Vous croulez chaque jour sous le courrier dont il semblerait qu’il se dédouble, se multiplie, s’entasse, envahissant notre espace de travail, Qu’il soit électronique ou papier, le courrier doit être géré de façon extrêmement rigoureuse.

Dépouillement du courrier, recherche des adresses pour mailing, vérification des coordonnées, mise sous pli, nettoyage de la boîte mail : élimination des spams, classements dans les dossiers dédiés : la gestion du courrier peut être une véritable galère.
Il suffit de compter le nombre de mails envoyés et reçus par jour, dans une entreprise pour réaliser l’importance de ce flux d’informations. « Malheureusement, constate le site http://www.portail-entreprises-idf.fr, il n’est jamais simple de parler d’optimisation de gestion de courrier, la réflexion s’arrêtant souvent à une simple numérisation des courriers importants, ou impression de certains e-mails. »

Comment se sortir de la galère du traitement des mille et un courriers ?
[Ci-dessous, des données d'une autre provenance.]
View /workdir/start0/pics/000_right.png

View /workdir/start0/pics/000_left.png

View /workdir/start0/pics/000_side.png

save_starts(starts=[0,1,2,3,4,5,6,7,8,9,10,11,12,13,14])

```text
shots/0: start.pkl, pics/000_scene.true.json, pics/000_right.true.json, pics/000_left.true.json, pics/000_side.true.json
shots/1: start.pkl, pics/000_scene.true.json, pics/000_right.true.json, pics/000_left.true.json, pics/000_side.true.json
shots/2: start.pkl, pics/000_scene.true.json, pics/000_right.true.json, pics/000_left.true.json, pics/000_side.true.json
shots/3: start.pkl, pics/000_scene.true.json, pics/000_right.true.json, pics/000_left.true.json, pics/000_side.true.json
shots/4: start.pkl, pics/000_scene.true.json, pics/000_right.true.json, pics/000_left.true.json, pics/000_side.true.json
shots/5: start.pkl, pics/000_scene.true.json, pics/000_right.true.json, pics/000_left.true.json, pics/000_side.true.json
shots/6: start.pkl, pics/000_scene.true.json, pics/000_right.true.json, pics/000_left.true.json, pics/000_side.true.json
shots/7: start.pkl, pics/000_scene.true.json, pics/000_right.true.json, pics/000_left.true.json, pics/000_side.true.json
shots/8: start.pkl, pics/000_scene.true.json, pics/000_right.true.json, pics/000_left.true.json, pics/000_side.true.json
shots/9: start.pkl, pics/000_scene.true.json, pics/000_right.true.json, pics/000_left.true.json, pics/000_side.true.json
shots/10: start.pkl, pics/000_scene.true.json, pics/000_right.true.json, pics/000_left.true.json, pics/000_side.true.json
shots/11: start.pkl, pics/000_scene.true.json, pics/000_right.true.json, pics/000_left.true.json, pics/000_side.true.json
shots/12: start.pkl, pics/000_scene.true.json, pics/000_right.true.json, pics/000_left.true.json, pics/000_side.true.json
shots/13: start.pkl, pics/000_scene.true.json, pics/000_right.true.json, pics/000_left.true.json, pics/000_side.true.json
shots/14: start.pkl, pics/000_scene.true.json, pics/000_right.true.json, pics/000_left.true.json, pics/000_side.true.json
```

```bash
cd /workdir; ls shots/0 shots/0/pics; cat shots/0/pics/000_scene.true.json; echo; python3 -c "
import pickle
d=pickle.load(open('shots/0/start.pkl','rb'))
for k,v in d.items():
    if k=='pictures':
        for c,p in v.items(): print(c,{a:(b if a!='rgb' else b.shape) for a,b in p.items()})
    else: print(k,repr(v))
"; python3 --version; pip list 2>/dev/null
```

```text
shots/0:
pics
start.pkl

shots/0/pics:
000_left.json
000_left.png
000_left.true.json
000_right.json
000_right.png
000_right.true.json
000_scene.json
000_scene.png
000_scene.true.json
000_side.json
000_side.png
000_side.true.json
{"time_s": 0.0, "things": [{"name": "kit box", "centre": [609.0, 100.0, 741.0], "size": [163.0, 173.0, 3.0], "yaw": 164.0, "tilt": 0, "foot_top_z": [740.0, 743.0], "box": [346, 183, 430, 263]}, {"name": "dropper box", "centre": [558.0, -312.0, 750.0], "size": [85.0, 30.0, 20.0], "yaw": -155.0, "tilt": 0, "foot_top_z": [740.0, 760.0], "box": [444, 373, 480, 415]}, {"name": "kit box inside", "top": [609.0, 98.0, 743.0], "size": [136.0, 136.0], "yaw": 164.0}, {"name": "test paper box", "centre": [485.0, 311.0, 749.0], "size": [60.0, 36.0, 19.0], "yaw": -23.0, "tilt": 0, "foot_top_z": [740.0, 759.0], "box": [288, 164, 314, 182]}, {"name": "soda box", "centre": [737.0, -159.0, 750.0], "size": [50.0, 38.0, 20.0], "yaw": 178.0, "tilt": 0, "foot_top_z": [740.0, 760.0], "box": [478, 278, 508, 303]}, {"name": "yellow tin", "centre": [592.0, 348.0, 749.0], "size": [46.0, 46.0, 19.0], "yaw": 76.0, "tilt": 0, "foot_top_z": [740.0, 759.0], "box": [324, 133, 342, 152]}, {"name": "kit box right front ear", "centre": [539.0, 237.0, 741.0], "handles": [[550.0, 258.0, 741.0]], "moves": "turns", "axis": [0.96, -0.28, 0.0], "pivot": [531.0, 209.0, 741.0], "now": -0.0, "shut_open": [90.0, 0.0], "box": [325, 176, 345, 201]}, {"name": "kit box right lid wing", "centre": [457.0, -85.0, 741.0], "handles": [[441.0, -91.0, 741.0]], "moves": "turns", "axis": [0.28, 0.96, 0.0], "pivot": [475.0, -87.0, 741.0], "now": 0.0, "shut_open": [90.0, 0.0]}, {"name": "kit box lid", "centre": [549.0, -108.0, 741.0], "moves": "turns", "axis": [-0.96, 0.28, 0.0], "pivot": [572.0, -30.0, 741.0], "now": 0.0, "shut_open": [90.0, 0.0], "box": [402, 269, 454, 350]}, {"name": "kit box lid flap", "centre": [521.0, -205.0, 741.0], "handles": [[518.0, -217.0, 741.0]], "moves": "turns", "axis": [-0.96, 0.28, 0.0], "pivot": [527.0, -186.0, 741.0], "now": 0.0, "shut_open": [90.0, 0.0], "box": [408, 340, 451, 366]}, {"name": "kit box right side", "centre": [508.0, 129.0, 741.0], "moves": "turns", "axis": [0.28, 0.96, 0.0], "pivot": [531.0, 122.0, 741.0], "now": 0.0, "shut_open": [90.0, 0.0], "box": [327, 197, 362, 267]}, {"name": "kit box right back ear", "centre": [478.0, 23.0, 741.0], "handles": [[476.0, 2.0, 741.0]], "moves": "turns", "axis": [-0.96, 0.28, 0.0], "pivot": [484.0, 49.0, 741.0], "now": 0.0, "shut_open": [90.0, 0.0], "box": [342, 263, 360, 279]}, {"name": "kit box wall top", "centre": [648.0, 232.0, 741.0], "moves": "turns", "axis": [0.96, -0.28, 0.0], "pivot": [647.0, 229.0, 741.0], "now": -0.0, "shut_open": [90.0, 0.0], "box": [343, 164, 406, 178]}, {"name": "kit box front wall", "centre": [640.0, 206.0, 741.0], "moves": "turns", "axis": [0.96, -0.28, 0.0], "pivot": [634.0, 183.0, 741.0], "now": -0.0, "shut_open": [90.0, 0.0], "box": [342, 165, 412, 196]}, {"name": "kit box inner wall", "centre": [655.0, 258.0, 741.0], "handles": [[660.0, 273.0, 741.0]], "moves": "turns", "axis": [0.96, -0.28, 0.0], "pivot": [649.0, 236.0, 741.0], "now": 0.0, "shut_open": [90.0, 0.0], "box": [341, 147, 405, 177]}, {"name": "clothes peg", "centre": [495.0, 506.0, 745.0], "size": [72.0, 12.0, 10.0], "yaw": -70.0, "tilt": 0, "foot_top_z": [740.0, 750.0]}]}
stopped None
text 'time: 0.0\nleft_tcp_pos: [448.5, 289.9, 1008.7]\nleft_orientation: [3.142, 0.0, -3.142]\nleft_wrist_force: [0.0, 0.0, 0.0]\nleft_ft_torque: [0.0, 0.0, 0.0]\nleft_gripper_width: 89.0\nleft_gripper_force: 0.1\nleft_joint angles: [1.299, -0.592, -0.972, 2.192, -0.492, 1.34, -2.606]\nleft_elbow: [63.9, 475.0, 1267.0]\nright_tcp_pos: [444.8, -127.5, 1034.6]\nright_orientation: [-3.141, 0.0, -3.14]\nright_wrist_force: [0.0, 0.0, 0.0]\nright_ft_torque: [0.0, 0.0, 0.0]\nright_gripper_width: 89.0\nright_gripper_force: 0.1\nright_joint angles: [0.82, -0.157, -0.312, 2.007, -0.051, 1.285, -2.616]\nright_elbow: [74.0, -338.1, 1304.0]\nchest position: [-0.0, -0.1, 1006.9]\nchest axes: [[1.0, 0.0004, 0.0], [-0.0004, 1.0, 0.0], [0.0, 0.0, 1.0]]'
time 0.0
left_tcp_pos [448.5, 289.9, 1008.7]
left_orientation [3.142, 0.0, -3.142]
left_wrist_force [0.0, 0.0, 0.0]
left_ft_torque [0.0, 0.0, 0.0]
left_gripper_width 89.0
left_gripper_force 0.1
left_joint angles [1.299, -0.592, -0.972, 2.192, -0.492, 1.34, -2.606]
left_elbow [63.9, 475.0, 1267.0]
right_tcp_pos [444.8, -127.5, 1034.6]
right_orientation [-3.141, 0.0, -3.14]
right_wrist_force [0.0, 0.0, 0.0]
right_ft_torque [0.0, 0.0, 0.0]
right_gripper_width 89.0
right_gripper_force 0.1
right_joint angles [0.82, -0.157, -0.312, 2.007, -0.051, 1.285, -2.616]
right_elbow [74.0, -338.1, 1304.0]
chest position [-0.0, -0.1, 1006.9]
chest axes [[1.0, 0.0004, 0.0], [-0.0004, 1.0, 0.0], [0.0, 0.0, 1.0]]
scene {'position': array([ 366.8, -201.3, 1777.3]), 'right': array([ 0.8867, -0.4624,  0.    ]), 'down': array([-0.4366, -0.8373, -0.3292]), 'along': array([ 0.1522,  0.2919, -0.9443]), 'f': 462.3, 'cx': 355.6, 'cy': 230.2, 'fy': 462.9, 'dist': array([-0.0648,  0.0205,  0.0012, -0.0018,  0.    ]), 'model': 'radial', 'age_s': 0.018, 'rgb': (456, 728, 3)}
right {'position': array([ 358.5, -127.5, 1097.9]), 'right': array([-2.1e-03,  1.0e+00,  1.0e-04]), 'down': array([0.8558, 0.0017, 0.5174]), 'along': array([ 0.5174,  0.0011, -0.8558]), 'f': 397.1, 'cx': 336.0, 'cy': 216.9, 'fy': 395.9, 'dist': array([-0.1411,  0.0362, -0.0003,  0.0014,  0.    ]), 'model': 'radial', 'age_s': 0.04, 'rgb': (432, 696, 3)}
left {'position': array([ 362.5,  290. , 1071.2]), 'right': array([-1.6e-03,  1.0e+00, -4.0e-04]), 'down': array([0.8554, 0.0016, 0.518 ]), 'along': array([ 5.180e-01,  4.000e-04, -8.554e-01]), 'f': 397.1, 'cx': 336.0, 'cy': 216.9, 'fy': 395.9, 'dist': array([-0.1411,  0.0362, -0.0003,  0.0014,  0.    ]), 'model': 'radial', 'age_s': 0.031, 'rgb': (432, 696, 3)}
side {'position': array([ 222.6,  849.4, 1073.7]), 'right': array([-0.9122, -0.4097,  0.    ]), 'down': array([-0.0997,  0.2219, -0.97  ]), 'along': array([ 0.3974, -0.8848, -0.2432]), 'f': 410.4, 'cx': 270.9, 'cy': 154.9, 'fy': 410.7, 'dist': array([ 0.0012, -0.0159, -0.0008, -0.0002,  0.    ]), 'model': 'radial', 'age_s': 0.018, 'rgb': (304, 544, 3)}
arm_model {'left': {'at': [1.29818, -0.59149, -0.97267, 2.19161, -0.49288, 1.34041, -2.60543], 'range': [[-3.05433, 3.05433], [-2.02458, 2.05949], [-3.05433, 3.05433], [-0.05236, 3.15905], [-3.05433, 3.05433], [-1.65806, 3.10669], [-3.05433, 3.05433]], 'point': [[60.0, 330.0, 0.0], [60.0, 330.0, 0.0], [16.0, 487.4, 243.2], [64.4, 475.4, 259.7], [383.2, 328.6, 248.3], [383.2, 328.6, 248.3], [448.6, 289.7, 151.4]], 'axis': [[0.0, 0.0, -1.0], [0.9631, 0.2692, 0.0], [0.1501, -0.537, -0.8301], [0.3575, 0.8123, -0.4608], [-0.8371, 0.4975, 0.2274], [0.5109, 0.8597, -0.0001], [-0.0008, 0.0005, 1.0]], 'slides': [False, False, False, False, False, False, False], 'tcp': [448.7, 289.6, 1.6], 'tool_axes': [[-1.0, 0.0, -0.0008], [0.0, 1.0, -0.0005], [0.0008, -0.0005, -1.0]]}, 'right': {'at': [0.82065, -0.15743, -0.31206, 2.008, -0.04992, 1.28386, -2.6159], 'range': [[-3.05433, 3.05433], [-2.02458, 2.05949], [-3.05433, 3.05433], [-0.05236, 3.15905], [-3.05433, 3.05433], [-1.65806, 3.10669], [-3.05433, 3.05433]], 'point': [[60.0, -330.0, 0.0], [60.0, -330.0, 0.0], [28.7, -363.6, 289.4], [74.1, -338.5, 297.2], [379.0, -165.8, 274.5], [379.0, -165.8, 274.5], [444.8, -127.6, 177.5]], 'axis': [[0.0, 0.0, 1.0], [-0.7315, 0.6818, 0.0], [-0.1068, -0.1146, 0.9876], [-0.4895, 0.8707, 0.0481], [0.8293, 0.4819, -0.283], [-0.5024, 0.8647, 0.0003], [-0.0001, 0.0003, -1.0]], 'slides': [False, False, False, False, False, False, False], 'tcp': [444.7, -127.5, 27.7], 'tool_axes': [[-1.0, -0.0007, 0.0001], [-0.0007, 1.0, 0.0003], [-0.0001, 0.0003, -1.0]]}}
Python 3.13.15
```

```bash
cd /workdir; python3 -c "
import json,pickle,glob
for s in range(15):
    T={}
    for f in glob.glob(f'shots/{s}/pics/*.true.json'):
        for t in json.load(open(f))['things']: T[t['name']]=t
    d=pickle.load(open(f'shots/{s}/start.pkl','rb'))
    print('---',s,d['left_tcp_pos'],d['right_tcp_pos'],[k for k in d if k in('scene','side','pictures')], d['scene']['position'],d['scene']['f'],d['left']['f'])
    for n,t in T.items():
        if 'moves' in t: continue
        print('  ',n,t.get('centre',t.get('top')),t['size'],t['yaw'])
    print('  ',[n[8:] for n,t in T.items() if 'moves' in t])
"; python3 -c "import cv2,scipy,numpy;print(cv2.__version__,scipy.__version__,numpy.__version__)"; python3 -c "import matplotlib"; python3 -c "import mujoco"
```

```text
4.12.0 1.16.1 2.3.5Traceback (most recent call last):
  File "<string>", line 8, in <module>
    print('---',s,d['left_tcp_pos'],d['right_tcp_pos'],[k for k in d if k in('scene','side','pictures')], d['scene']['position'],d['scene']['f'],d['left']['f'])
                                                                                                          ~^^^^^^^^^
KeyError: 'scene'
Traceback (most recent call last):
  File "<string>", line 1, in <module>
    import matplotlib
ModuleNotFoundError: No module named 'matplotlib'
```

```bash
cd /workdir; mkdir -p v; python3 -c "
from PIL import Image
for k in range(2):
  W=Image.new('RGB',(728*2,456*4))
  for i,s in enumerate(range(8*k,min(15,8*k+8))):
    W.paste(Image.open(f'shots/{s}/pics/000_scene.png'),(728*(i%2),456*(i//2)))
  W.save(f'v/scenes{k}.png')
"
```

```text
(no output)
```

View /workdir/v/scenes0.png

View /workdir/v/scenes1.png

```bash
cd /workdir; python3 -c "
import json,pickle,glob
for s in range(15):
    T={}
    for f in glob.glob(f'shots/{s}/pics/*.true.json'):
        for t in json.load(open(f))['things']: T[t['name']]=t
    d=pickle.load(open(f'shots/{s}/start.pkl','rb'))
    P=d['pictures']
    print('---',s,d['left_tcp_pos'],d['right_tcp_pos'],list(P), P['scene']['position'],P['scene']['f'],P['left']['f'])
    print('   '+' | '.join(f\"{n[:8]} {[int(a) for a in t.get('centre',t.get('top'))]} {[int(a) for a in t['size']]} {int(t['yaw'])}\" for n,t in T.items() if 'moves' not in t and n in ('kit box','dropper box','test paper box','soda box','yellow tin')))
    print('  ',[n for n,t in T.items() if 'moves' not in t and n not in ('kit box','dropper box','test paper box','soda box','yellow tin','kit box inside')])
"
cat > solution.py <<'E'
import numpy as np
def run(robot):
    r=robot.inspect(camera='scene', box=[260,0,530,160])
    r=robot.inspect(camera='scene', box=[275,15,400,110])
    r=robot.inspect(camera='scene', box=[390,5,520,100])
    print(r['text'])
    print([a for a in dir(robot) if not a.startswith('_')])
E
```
Le blog tilekol.org se base sur quatre concepts ; le contexte, le rangement, le classement et l’archivage pour dessiner une méthode simple et efficace. Il faut également comprendre que le classement s’applique à la fois aux documents réels et aux documents virtuels. Il s’agit de traiter l’information qu’ils contiennent, le fait qu’ils soient en papier ou affichés à l’écran, c’est pratiquement la même chose.
Voici ensuite de précieux principes énoncés par le blog sorganiser-facile.com :
Quand je garde un papier, je sais pourquoi je le garde. Ce n’est pas une solution par défaut, parce que je n’aurais pas osé le jeter ou parce que je n’aurais pas encore décidé quoi en faire. Chaque papier a un emplacement possible et un seul.
Pas de rubrique « divers », « je ne sais pas », « autres », « je verrai plus tard (sans savoir quand arrivera ce « plus tard »)
Chaque chemise cartonnée doit avoir un nom. Je ne me fie pas uniquement à sa couleur.
Le nom de la chemise correspond exactement à ce qu’elle contient. Je n’hésite pas à bien préciser le titre. On n’est pas limité en nombre de caractères.
Si j’ai suffisamment de chemises d’une même catégorie, je les place dans un porte-revue avec une étiquette qui reprend le titre des chemises.

L’astuce: il s’agit de prendre des décisions, le plus vite possible dès réception du document. Difficile? Dans 99 % des cas, vous savez quoi faire avec ce papier ; attendre quelques heures ou quelques jours de plus n’y changera rien.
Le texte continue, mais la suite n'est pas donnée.